In ogni caso, insistono al Nazareno, non è tema da sollevare in campagna elettorale, troppo alto il rischio di passare per ’inciucistì. Basti vedere il commento fatto oggi da Antonio Di Pietro, pure nella sua nuova versione "di governo", all’ipotesi avanzata da Mancino: «Io non voglio mettermi a discutere - dice Di Pietro - della buona fede di Mancino, anzi per essere chiari credo nella sua buona fede. Però credo anche che l’immunità ex articolo 68 così com’era una volta porta all’impunità. Dissento rispettosamente dalle posizioni di Mancino». Parole che hanno spinto lo stesso vice-presidente del Csm ad una precisazione: «Io non propongo l’impunità - ha detto - perché nella mia proposta ci sono parecchi paletti». Peraltro, il dibattito si svolge proprio nel giorno delle nuove accuse di collusioni con la mafia, arrivate da Massimo Ciancimino. Parole che inaspriscono il clima e che fanno dire al ministro Angelino Alfano che «è in corso un tentativo di delegittimare il governo».

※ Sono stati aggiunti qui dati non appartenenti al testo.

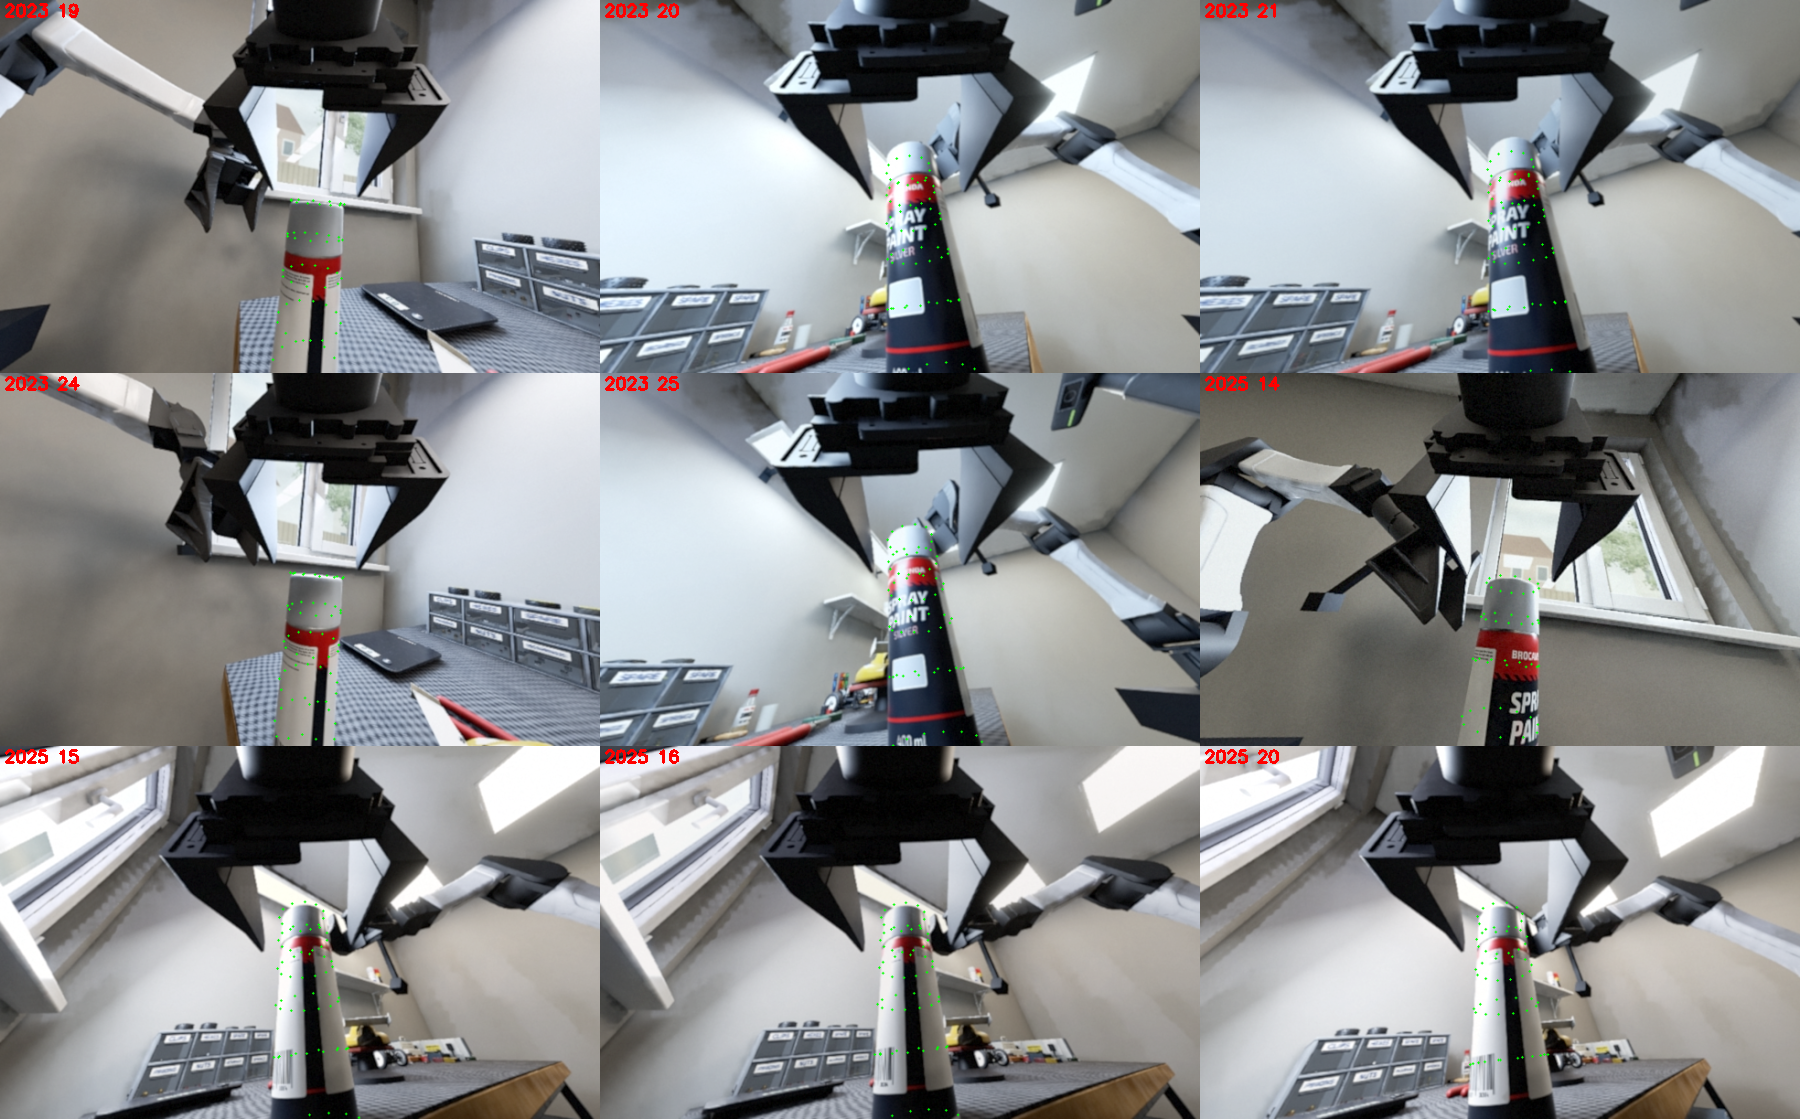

Di fronte a tutto questo il Pd resta guardingo. Su Ciancimino la linea ufficiale è basso profilo, affidata al responsabile del forum giustizia Andrea Orlando: «Lasciamo lavorare la magistratura, che saprà discernere nelle dichiarazioni di Ciancimino e restituirci un quadro certo su uno dei momenti più difficili e opachi della nostra storia recente». E sempre ad Orlando spetta il compito di parlare sul tema della giustizia: «Mentre chiudono le fabbriche le Camere lavorano solo per salvare Berlusconi. Se la maggioranza vuole affrontare seriamente il tema delle riforme, anche quelle costituzionali necessarie a modernizzare il Paese, sgomberi il tavolo da questi espedienti e non confonda i problemi della giustizia con quelli di Berlusconi».